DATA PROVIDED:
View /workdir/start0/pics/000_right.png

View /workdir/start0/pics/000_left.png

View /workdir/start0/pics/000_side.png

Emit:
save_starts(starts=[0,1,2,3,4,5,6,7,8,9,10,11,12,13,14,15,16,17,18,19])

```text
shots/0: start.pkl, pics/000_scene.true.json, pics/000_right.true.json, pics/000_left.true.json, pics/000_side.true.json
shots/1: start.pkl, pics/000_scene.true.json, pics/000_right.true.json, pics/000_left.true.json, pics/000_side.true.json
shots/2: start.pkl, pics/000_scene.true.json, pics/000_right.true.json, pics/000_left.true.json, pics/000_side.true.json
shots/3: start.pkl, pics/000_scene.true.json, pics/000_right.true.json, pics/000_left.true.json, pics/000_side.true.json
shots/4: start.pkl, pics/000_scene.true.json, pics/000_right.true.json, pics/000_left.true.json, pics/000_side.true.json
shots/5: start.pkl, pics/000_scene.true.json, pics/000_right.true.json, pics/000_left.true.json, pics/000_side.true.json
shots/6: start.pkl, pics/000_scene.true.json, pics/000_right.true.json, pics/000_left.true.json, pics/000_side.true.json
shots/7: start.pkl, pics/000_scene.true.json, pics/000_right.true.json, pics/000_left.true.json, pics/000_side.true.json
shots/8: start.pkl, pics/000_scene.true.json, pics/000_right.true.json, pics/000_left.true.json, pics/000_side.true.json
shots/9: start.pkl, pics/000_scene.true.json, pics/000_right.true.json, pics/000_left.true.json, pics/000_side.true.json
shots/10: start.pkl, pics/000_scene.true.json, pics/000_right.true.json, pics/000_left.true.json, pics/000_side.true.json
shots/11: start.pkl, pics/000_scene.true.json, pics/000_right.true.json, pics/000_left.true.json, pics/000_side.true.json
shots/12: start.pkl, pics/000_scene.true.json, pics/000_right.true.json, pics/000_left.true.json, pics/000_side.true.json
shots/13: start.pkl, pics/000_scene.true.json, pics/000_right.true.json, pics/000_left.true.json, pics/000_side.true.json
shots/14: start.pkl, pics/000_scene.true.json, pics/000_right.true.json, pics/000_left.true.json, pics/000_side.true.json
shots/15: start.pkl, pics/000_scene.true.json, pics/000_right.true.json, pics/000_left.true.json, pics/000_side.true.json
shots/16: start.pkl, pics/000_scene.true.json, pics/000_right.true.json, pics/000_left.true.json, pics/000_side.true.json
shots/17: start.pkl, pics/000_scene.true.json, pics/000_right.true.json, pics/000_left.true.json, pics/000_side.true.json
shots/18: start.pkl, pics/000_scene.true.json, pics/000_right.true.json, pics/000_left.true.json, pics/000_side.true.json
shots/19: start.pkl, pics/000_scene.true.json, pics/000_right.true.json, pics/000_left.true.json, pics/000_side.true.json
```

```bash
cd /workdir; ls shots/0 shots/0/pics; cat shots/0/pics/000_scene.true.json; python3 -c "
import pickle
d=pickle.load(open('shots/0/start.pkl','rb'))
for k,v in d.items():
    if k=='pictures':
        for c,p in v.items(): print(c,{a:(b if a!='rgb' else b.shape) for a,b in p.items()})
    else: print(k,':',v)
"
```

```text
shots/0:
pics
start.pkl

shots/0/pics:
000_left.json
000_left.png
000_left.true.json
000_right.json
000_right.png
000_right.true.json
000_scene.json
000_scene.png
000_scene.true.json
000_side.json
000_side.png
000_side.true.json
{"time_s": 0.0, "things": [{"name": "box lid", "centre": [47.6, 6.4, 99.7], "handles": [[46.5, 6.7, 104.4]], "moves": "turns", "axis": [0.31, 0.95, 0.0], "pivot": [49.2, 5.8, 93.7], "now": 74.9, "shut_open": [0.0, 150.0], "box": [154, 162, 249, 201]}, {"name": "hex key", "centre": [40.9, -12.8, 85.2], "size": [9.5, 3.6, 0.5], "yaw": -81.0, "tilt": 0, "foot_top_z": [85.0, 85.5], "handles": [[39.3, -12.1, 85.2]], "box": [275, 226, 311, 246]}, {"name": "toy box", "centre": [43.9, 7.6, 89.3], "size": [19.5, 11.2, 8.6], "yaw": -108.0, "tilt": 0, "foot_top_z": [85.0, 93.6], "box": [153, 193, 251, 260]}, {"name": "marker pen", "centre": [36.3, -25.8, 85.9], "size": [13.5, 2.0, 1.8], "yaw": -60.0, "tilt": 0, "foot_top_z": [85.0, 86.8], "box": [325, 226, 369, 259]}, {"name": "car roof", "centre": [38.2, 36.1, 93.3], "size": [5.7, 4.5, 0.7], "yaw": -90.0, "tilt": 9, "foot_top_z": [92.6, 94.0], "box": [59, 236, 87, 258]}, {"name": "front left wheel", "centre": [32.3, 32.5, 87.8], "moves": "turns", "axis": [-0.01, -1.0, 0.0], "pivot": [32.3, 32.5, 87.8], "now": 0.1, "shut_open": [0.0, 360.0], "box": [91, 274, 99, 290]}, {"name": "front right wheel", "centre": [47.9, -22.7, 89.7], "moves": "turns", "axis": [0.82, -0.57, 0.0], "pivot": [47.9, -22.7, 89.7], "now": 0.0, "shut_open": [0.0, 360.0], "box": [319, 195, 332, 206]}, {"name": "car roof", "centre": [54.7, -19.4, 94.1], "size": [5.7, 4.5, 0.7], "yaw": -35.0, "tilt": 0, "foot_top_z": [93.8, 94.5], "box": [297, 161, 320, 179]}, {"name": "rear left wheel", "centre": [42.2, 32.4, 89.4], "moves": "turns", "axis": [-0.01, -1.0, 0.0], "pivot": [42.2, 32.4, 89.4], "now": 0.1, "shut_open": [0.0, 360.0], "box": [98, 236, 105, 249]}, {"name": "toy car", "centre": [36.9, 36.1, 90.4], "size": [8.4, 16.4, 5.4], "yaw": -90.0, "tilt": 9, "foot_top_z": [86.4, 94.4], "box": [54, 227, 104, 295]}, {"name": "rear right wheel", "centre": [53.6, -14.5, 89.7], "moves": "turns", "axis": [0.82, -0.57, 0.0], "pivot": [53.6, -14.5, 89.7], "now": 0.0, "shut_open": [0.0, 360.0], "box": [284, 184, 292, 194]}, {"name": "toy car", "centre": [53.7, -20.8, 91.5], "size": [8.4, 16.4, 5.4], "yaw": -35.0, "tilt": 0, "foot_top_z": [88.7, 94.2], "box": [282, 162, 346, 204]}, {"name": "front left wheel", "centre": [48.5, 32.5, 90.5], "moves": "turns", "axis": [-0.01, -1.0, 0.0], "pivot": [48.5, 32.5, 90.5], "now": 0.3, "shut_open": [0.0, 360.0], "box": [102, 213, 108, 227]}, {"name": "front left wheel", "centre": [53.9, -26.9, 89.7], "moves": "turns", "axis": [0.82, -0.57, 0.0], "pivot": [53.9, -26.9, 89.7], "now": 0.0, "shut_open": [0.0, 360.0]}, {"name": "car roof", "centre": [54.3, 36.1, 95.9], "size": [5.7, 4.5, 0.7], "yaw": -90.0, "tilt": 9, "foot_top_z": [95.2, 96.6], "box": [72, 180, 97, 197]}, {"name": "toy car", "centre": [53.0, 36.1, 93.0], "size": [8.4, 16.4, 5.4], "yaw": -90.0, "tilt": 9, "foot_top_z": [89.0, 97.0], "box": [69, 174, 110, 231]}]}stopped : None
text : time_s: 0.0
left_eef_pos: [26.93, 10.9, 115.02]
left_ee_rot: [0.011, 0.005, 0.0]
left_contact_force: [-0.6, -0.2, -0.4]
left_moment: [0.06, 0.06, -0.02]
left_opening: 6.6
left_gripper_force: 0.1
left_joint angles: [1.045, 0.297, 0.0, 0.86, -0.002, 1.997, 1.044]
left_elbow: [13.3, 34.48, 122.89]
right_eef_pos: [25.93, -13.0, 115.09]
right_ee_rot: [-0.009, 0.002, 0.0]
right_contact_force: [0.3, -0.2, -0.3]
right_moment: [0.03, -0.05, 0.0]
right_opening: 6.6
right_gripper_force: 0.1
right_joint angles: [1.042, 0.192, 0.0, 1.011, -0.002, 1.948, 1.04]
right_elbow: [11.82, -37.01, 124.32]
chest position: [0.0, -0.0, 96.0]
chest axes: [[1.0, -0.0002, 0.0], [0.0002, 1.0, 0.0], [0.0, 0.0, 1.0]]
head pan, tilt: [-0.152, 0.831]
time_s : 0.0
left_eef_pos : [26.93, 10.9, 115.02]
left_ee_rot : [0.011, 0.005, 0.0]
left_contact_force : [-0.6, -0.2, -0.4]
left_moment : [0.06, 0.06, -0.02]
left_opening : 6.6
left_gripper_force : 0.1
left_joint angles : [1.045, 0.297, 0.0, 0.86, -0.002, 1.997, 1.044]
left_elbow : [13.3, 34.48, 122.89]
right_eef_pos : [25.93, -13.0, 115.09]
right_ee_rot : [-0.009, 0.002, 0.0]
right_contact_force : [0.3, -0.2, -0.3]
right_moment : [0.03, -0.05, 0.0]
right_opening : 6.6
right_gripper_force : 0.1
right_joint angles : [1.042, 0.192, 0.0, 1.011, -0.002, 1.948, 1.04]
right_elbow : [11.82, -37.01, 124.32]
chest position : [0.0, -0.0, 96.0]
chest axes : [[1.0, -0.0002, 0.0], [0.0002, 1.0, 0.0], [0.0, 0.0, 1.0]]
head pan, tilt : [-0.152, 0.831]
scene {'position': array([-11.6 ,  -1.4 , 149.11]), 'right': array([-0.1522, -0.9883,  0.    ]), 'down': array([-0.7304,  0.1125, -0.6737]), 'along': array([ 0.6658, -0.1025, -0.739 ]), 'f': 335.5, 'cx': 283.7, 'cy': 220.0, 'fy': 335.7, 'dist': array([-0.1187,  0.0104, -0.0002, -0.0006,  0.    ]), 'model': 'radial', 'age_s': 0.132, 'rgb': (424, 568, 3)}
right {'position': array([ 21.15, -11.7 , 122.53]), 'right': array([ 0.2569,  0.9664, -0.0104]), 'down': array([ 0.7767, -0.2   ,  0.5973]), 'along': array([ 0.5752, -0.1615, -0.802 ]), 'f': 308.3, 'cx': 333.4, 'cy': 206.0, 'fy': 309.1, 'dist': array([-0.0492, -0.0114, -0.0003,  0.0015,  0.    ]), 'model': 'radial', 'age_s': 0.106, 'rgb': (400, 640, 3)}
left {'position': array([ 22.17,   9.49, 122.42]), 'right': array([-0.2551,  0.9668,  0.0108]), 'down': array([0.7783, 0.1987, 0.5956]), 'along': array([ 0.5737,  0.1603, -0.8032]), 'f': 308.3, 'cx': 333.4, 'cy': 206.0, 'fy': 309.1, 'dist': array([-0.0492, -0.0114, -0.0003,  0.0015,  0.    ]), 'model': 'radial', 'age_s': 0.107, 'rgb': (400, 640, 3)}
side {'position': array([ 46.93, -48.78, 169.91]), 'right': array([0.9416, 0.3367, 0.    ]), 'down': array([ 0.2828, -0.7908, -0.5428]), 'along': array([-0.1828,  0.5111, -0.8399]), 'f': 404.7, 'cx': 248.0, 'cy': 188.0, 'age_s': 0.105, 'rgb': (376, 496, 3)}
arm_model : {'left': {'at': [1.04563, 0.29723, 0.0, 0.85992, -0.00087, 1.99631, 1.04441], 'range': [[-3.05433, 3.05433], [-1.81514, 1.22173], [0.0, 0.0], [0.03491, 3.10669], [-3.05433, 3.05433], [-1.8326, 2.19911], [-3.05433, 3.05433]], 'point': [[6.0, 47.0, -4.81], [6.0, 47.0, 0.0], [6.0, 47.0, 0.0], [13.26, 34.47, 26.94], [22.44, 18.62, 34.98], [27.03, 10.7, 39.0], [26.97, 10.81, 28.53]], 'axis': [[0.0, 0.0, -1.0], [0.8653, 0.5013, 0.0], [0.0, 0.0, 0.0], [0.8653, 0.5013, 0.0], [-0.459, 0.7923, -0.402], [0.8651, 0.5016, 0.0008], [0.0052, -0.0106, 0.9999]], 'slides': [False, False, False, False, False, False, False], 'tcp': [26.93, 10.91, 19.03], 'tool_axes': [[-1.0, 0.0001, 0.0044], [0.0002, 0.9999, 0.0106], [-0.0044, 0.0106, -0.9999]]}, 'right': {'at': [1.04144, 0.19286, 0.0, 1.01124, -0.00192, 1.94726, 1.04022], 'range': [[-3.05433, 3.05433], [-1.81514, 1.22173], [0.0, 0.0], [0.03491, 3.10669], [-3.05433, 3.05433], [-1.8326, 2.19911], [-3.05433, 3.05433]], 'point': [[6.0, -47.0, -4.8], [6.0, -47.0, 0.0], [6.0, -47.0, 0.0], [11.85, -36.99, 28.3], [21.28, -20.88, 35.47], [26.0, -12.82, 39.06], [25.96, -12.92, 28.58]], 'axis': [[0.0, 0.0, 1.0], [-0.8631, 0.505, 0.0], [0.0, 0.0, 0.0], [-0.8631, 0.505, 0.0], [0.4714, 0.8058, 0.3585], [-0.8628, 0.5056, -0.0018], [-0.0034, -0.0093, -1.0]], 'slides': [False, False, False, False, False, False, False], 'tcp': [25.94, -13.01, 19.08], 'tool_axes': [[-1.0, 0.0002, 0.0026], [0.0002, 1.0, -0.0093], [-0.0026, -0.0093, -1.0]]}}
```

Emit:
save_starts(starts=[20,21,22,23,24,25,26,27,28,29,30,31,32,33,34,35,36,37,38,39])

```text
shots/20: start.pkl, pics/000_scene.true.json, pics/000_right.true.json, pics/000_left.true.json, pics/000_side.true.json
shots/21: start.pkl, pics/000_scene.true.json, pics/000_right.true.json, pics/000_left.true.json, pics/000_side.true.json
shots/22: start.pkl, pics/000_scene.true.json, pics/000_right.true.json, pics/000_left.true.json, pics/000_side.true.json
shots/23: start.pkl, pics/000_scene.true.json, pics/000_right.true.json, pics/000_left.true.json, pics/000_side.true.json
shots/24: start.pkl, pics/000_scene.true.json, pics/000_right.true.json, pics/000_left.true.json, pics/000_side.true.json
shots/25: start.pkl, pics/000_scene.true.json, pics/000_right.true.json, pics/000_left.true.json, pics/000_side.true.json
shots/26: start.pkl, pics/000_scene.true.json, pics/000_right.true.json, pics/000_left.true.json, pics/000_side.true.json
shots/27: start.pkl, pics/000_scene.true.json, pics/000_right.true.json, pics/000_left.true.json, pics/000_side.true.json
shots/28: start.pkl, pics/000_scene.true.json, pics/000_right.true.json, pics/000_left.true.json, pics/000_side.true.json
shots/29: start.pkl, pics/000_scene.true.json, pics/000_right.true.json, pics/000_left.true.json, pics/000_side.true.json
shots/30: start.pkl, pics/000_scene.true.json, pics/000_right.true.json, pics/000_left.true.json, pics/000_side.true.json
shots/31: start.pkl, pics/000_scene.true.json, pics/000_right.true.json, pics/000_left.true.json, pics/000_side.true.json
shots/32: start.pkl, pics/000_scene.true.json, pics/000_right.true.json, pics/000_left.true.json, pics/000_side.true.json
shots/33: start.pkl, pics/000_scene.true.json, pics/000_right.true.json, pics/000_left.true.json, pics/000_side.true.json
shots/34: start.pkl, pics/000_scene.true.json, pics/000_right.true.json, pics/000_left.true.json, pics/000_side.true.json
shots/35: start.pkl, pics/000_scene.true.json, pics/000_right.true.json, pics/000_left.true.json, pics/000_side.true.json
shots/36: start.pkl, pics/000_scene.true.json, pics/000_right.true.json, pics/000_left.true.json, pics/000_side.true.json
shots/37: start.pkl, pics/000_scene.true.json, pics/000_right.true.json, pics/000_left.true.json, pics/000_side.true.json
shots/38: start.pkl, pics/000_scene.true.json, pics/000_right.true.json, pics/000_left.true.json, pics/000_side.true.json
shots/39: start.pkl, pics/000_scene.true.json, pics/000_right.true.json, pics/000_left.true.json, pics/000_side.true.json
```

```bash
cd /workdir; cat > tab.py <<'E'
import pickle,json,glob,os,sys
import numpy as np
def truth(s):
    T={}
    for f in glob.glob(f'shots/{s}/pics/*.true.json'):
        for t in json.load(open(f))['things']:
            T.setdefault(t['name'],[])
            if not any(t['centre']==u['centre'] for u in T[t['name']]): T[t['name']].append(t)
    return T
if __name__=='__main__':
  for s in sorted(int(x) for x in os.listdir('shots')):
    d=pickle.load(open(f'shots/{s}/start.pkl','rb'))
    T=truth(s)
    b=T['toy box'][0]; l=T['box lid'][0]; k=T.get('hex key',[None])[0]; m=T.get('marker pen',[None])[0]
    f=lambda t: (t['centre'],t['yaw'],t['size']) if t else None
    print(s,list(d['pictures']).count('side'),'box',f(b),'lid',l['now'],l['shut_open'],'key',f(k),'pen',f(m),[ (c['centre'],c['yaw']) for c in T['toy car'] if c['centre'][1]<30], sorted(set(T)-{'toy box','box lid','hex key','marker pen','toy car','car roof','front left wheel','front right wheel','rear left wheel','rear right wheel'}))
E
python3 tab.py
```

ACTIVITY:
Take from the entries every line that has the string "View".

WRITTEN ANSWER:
View /workdir/start0/pics/000_right.png
View /workdir/start0/pics/000_left.png
View /workdir/start0/pics/000_side.png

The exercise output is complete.